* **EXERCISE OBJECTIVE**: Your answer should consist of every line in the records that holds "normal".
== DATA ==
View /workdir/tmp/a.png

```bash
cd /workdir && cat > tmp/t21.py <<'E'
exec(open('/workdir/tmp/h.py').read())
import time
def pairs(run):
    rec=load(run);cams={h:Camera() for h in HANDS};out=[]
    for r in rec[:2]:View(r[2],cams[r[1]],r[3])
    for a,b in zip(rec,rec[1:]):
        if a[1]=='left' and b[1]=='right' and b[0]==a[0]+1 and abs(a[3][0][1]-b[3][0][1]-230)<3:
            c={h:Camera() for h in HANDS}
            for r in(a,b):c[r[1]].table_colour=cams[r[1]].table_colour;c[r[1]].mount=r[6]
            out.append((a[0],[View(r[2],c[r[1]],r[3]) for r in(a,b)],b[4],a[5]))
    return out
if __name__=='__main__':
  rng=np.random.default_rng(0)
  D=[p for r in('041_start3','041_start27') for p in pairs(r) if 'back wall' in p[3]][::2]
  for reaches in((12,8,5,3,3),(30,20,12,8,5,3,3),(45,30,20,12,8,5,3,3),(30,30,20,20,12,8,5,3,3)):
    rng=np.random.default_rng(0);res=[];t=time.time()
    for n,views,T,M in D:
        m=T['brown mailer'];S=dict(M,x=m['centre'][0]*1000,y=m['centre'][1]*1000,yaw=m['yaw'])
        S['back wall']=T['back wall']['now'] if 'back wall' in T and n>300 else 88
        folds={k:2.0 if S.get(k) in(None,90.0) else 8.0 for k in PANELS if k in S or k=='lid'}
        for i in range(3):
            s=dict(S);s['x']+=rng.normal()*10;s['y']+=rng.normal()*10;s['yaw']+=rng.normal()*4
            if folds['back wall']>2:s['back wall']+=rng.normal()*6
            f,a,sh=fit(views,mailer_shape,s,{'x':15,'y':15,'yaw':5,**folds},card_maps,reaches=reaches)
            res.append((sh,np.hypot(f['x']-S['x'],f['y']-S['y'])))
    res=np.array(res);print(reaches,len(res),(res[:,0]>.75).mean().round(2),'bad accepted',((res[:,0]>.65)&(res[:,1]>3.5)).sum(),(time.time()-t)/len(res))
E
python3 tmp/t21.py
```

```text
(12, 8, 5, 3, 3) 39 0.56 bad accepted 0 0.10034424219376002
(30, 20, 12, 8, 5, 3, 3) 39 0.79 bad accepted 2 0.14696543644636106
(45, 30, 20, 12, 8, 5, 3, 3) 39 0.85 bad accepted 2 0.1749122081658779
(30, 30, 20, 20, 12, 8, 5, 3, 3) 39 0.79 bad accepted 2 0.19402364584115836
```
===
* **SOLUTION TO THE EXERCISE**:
            s=dict(S);s['x']+=rng.normal()*10;s['y']+=rng.normal()*10;s['yaw']+=rng.normal()*4
            if folds['back wall']>2:s['back wall']+=rng.normal()*6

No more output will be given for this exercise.